Jochen Jung hat eine skurrile Parabel geschrieben auf die Selbstsucht und die Schuld - und auf die ewigen Verwicklungen der Männer mit ihren Vätern. Ein pointenseliges, schwungvoll erzähltes Buch mit einem ironischen Hang zum Verschmockten, fein ziseliert. Kleiner Roman? Nur der Paginierung nach.
Die Zeit, Markus Clauer
Jochen Jungs kunstvoll ornamentale Sätze ersparen sich keinen Umweg, um rascher ans Ziel zu kommen. Und am Ende sind es nicht viel mehr als hundert Seiten, auf denen ein ganzer Familienroman entsteht. Und eine furiose Reisegeschichte dazu...Mit leichter Hand, aber keineswegs leichtfertig, werden reale historische Ereignisse in den Roman montiert. Das gibt der rasch fortschreitenden Fabel eine Bodenhaftung im Authentischen und ist ganz nebenbei ein Trick. Die Historie trägt auch die Züge der Komödie. Und als solche will Jochen Jung sie erzählen.
NZZ, Paul Jandl
Jochen Jung hat einen kuriosen, komischen und klugen, zwischen Dichtung und Wahrheit fast schwerelos changierenden Miniatur-Roman geschrieben ... Sein gerade begonnener Brief an den Vater ... bleibt ungeschrieben. Wie so vieles in diesem kleinen Roman, dem es trotzdem an nichts mangelt, weil er den Leser elegant und schwungvoll über Weltmeere, epochale Nebelschluchten und ein paar menschliche Abgründe trägt.
Süddeutsche Zeitung, Kristina Maidt-Zinke
Undurchschaubar bleibt allerdings bis zum Schluss, wie es ihm gelungen ist, so viel Aufregendes auf so wenigen Seiten unterzubringen.
Frankfurter Rundschau, Karin Ceballos Betancur
Jung liefert Alfredo Guzman dem Schicksal aus. Einerseits droht er mit der Wucht klassischer Dramen, seinen Helden vom Schicksal zermalmen zu lassen, dann rettet er ihn mit der heiteren Eleganz, wie er Schelmenromanen angemessen ist. Das ist schön anzuschauen.

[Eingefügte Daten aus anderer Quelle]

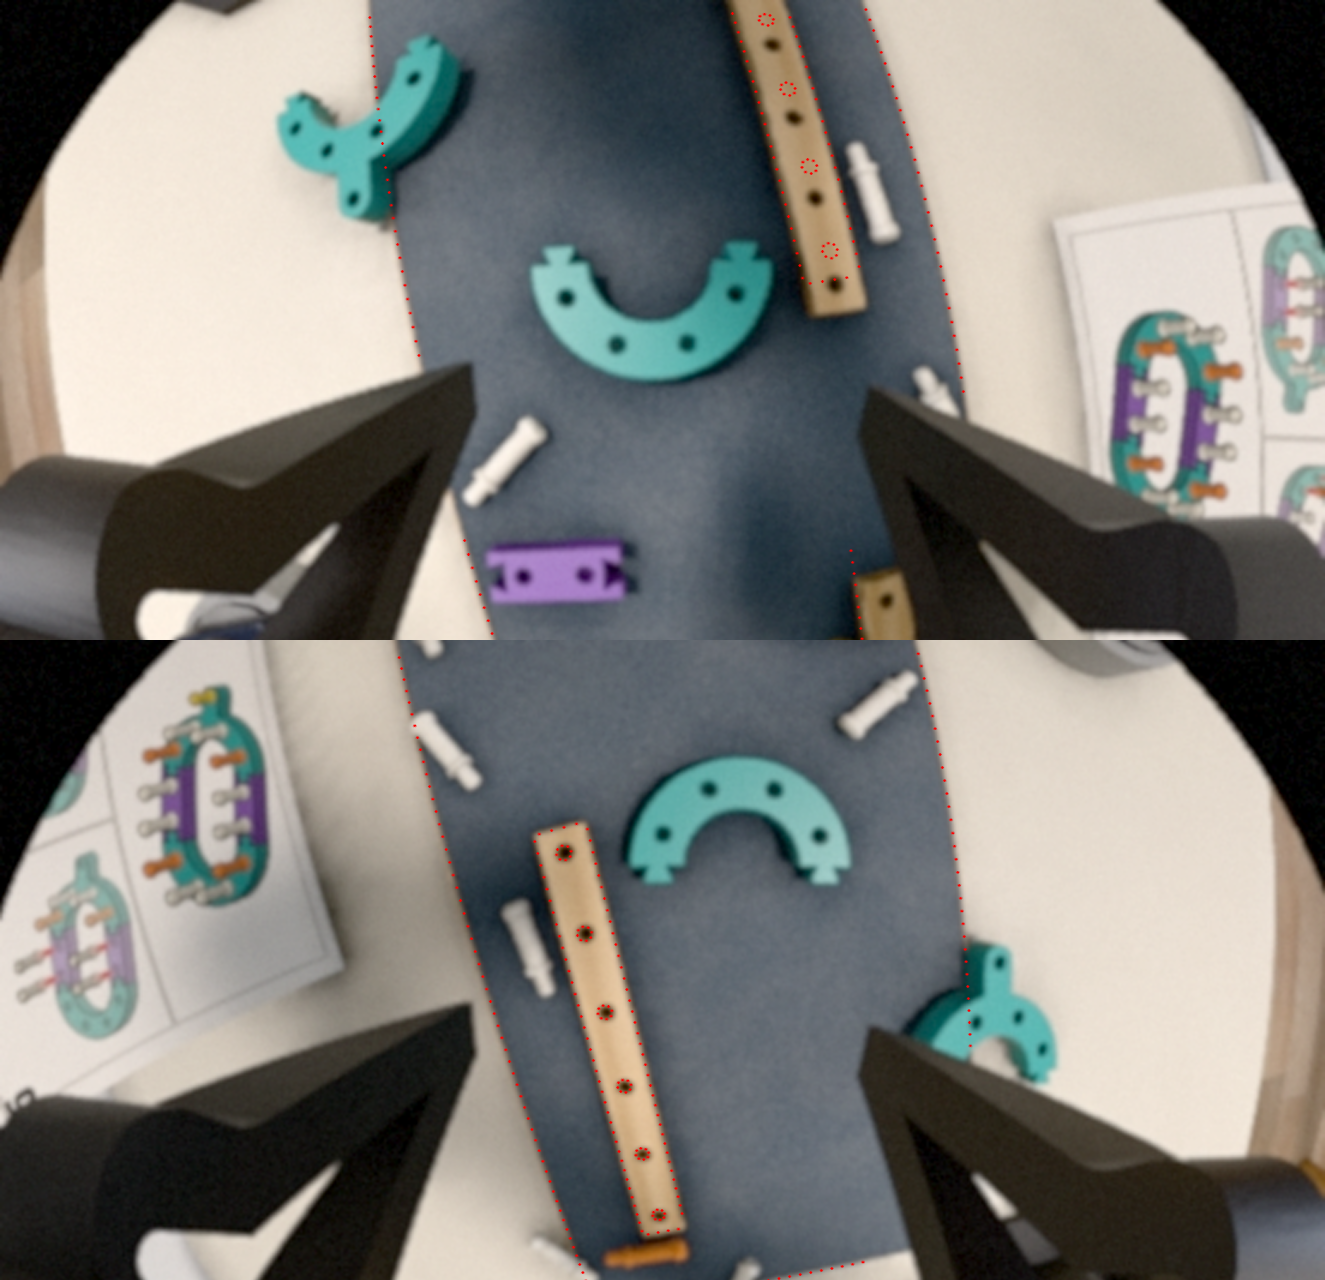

Salzburger Nachrichten, Anton Thuswaldner
Dieser kleine Roman ist ein kleines Wunder.
Journal Frankfurt
Auf knappem Raum ökonomisch organisiert und in kunstvoll geordneter Sprache dargeboten ... wird aus einem pittoresken Reiseabenteuer ein liebevoll ironisches Schelmenstück über schwierige Vater-Sohn-Beziehungen, aus dem dann, leichtfüßig und wie nebenbei, eine elegante Verhöhnung aller diktatorischen Ideologie und Dummheit erwächst, wie man sie gerne öfters lesen würde.
Die Presse, Jürgen Lagger
Jungs Text ist kurzum ein gelungenes Streiflicht auf Geschichte und Geschichten - und auf die Sprache. Dem Umfang nach klein, ist dieser Roman es qualitativ doch keinesfalls.
Die Furche, Martin A. Hainz
Traurig und witzig, leichtfüssig und hintergründig.
Schweizer Familie
Jochen Jungs kleiner Roman ist eine große freche Sache, denn die Mythen Naziflucht, Deutsche im Dschungel oder Albert Schweitzer zwischen den Gebärschenkeln des Urwalds werden süffisant aus ihren literarischen Urnen gesogen und fein zerstäubt.
Tiroler Gegenwartsliteratur, Helmuth Schönauer
Ein erfreulich anderer mein-Vater-war-ein-Nazi-Aufarbeitungsroman, mit teilweise vergnüglich antiquiertem Sprachgeschwurbel und fast vergessenen Wörtern wie z. B. "Mißhelligkeit".
the gap, Markus Köhle
"Venezuela", eine federleichte Geschichte, hinreißend erzählt mit Wortwitz und wohldosierter Ironie: ein Schelmenroman, dessen Held nicht nur über Meere und durch Länder zieht, sondern tatsächlich - wenn auch unfreiwillig - nachzudenken und die Welt neu wahrzunehmen beginnt...
drehpunktkultur.at, Heidemarie Klabacher
... Jungs Prosa hat einen guten Rhythmus, der einen jederzeit davor bewahrt, den Faden zu verlieren. Sarkasmus ist dem Autor geläufig, die Satire auch. Aber der Erzähler des kleinen Romans macht sich über seine Vorfahren und die Umstände, wie sie sich in Venezuela wieder finden, nicht bloß lustig. Reichlich poetische Formulierungen, Beobachtungen der Landschaft und meteorologischer Verhältnisse, signalisieren literarischen Anspruch.
APA, Werner Thuswaldner
Ironisch, absurd, voller überraschender Wendungen.